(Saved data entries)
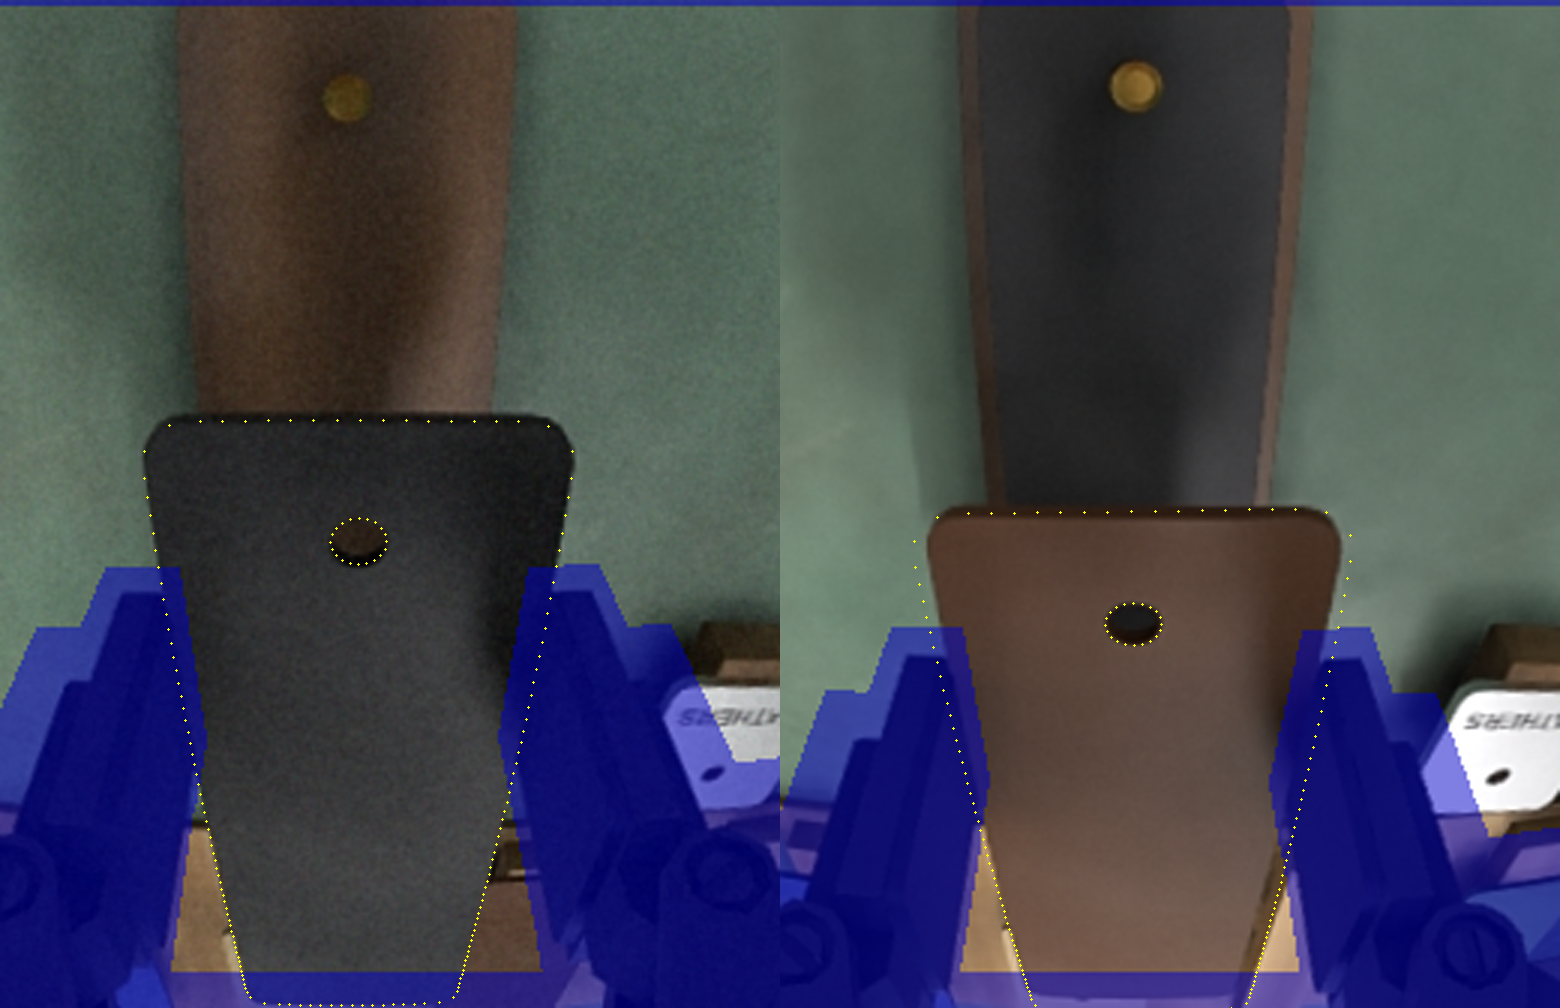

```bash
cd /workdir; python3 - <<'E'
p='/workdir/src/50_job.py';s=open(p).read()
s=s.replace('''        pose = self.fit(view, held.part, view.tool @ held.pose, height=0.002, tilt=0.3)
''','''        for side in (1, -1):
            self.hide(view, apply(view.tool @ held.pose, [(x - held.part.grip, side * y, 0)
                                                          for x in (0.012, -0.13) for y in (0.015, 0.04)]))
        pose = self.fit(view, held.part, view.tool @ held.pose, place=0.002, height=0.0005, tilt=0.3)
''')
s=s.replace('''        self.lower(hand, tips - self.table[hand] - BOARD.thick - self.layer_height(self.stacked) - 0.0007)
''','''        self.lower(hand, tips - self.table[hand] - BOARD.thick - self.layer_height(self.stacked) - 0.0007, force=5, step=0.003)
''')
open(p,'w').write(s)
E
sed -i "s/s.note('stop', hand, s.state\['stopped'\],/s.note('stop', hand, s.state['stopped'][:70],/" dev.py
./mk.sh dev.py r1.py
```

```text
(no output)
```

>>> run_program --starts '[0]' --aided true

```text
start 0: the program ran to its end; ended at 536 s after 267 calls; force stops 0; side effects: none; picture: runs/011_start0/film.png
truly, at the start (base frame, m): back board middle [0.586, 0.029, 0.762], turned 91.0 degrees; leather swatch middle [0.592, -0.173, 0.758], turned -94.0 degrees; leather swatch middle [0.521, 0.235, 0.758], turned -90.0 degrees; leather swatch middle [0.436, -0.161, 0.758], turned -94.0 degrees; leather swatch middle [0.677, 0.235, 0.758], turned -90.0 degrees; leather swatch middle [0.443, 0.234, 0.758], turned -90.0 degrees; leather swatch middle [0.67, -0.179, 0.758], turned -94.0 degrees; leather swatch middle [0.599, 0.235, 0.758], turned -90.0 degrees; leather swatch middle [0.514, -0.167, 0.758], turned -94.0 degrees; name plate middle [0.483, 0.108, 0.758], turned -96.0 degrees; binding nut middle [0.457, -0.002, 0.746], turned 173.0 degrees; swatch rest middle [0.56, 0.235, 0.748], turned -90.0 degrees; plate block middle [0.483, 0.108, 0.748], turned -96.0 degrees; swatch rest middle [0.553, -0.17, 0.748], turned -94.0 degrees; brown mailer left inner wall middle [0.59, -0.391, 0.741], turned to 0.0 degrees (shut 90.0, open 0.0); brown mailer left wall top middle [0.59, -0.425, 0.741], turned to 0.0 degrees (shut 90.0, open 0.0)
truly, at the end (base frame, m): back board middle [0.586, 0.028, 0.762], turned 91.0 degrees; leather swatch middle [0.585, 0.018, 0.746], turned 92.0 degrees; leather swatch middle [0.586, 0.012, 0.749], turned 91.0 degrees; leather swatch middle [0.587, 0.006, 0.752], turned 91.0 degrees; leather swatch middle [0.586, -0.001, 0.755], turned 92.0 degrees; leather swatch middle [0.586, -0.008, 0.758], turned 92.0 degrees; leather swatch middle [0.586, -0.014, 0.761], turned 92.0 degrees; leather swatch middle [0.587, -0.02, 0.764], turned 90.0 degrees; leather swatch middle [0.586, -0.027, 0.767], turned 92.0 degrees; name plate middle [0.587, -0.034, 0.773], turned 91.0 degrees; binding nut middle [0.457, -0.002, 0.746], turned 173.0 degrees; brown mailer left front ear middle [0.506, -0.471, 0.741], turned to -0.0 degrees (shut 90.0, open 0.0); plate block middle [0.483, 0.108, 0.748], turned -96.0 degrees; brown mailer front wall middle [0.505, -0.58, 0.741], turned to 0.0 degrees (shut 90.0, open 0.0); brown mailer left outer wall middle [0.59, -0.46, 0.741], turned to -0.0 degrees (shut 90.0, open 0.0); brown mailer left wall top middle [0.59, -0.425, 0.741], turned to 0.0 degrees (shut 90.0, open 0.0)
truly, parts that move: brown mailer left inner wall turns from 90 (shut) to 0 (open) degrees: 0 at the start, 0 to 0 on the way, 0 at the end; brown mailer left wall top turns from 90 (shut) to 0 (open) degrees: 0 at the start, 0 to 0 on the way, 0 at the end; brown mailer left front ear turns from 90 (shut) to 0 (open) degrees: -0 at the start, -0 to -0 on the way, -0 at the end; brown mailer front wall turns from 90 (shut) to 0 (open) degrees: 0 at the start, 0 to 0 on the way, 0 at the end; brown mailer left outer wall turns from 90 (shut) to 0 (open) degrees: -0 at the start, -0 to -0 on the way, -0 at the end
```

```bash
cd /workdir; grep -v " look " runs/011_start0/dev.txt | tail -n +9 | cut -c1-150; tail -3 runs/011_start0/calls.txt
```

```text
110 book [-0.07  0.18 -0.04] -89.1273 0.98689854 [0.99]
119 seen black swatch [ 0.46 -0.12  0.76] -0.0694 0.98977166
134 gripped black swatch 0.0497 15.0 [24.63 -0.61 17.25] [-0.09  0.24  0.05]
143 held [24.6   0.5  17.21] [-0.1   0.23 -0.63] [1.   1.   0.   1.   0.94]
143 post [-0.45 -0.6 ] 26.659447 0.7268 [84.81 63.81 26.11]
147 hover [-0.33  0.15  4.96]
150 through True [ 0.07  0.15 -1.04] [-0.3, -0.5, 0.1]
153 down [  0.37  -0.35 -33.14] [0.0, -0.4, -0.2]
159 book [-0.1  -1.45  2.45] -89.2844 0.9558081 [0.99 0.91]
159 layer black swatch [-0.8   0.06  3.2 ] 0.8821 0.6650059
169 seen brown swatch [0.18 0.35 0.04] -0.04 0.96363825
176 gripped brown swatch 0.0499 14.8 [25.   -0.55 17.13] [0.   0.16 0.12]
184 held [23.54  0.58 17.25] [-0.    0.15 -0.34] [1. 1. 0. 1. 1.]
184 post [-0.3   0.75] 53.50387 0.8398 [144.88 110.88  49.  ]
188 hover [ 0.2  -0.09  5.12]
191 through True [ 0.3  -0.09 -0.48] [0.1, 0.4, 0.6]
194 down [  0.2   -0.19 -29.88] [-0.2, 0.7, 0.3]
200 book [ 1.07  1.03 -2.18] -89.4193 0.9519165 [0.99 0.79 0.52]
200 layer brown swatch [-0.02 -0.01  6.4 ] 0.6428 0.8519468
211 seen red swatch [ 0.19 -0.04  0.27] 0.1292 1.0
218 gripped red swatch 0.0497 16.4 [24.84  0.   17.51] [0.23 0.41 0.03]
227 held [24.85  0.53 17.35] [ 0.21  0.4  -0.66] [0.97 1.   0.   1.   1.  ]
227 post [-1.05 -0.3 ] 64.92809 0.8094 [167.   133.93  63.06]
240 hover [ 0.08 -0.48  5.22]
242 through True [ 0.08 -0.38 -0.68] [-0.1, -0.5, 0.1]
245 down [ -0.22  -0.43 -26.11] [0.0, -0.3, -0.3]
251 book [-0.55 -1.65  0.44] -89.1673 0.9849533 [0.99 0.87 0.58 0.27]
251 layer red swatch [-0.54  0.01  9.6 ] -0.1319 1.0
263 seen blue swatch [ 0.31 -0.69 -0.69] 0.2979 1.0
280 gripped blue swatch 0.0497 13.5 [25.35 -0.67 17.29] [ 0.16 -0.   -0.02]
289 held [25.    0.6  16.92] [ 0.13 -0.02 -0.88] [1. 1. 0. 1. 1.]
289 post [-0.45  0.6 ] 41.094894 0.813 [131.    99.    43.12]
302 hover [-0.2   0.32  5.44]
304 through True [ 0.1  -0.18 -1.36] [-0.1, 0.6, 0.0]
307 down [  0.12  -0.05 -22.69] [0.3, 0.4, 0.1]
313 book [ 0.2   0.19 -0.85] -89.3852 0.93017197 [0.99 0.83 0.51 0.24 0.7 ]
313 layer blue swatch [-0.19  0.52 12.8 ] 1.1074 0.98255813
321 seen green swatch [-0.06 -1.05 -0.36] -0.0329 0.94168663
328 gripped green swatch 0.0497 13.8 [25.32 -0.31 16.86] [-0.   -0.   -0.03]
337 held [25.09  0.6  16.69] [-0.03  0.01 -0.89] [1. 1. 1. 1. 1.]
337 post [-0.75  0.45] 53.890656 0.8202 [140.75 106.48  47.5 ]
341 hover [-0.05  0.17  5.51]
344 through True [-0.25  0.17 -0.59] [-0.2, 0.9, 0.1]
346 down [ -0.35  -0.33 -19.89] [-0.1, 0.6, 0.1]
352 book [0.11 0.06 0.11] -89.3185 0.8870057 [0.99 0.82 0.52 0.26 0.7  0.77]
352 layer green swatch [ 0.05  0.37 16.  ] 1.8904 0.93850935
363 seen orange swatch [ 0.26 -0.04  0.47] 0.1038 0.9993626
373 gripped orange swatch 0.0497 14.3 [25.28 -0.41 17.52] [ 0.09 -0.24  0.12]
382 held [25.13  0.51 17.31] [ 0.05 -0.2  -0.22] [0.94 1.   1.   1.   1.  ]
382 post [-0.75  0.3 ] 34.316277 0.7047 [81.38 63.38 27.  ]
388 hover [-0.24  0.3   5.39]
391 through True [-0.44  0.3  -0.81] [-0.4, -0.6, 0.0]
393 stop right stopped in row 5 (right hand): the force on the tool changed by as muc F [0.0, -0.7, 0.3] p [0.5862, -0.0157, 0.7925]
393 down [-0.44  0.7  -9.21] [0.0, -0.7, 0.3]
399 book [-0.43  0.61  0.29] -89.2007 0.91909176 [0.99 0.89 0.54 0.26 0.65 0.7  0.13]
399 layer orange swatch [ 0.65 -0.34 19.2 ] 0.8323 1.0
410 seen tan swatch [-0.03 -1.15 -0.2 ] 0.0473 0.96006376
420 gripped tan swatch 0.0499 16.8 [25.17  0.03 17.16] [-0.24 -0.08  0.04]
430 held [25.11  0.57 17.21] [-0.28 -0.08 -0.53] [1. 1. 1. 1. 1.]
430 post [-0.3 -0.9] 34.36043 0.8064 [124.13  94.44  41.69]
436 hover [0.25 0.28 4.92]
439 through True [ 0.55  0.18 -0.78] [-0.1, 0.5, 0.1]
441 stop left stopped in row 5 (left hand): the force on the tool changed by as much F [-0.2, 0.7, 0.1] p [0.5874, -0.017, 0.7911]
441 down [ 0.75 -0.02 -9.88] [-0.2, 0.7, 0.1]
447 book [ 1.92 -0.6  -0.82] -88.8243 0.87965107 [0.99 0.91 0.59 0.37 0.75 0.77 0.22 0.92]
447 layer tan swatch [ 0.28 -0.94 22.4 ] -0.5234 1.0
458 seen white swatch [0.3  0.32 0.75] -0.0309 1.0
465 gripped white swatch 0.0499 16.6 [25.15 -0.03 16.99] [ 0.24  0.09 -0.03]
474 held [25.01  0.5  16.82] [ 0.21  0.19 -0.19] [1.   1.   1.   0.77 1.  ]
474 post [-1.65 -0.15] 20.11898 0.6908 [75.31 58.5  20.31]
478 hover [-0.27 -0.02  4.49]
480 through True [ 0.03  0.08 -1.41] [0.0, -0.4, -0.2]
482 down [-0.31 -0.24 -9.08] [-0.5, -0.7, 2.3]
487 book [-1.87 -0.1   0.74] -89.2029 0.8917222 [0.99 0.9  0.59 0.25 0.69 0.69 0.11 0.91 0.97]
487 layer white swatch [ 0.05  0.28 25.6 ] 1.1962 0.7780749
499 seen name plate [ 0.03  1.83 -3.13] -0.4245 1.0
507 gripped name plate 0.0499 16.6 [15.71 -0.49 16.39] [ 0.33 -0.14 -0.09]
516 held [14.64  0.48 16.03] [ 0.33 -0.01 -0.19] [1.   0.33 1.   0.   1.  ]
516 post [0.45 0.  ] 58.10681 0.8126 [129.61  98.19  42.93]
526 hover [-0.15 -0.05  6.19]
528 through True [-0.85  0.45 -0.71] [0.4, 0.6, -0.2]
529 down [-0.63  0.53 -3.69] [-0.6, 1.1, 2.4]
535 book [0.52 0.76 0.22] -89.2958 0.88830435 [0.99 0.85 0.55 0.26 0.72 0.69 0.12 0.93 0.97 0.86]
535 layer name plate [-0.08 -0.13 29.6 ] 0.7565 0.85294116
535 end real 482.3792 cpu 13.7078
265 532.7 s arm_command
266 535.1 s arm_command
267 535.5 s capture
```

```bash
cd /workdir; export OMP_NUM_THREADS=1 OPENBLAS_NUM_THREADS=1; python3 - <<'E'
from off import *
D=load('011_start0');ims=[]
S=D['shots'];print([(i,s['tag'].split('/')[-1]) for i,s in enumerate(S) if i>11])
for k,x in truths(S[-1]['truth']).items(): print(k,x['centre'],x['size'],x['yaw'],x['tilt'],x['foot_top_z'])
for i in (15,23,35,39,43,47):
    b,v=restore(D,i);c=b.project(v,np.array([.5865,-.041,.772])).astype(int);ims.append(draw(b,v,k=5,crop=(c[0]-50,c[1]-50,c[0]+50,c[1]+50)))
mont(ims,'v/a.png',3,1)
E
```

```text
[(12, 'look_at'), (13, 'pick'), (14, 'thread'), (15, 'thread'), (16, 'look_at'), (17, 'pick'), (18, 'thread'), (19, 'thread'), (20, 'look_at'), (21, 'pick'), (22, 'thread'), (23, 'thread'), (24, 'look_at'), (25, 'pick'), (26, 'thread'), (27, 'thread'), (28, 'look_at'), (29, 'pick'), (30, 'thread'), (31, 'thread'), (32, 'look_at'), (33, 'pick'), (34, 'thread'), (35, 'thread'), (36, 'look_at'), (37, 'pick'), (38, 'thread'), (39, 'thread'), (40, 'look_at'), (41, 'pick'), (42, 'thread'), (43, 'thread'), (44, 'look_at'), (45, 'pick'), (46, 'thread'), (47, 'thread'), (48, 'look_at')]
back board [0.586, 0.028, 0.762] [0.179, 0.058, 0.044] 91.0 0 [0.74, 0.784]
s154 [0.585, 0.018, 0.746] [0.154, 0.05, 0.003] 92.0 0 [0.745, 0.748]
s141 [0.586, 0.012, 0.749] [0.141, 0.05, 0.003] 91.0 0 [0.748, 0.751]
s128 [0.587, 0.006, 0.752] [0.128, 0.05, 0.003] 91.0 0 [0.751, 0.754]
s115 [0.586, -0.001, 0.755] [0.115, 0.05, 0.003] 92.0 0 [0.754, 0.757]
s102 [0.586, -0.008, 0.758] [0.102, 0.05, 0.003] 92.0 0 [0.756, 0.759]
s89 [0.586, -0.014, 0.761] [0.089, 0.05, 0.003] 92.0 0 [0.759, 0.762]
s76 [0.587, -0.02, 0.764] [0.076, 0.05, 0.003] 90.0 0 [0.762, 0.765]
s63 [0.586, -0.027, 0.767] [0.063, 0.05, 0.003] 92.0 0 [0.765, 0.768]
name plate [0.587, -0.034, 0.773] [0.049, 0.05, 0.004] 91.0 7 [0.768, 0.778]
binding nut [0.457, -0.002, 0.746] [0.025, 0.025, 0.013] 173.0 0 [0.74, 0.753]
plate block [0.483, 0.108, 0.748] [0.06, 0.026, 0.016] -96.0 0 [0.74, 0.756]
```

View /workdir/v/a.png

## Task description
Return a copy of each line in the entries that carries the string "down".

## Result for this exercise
153 down [  0.37  -0.35 -33.14] [0.0, -0.4, -0.2]
194 down [  0.2   -0.19 -29.88] [-0.2, 0.7, 0.3]
245 down [ -0.22  -0.43 -26.11] [0.0, -0.3, -0.3]
307 down [  0.12  -0.05 -22.69] [0.3, 0.4, 0.1]
346 down [ -0.35  -0.33 -19.89] [-0.1, 0.6, 0.1]
393 down [-0.44  0.7  -9.21] [0.0, -0.7, 0.3]
441 down [ 0.75 -0.02 -9.88] [-0.2, 0.7, 0.1]
482 down [-0.31 -0.24 -9.08] [-0.5, -0.7, 2.3]
529 down [-0.63  0.53 -3.69] [-0.6, 1.1, 2.4]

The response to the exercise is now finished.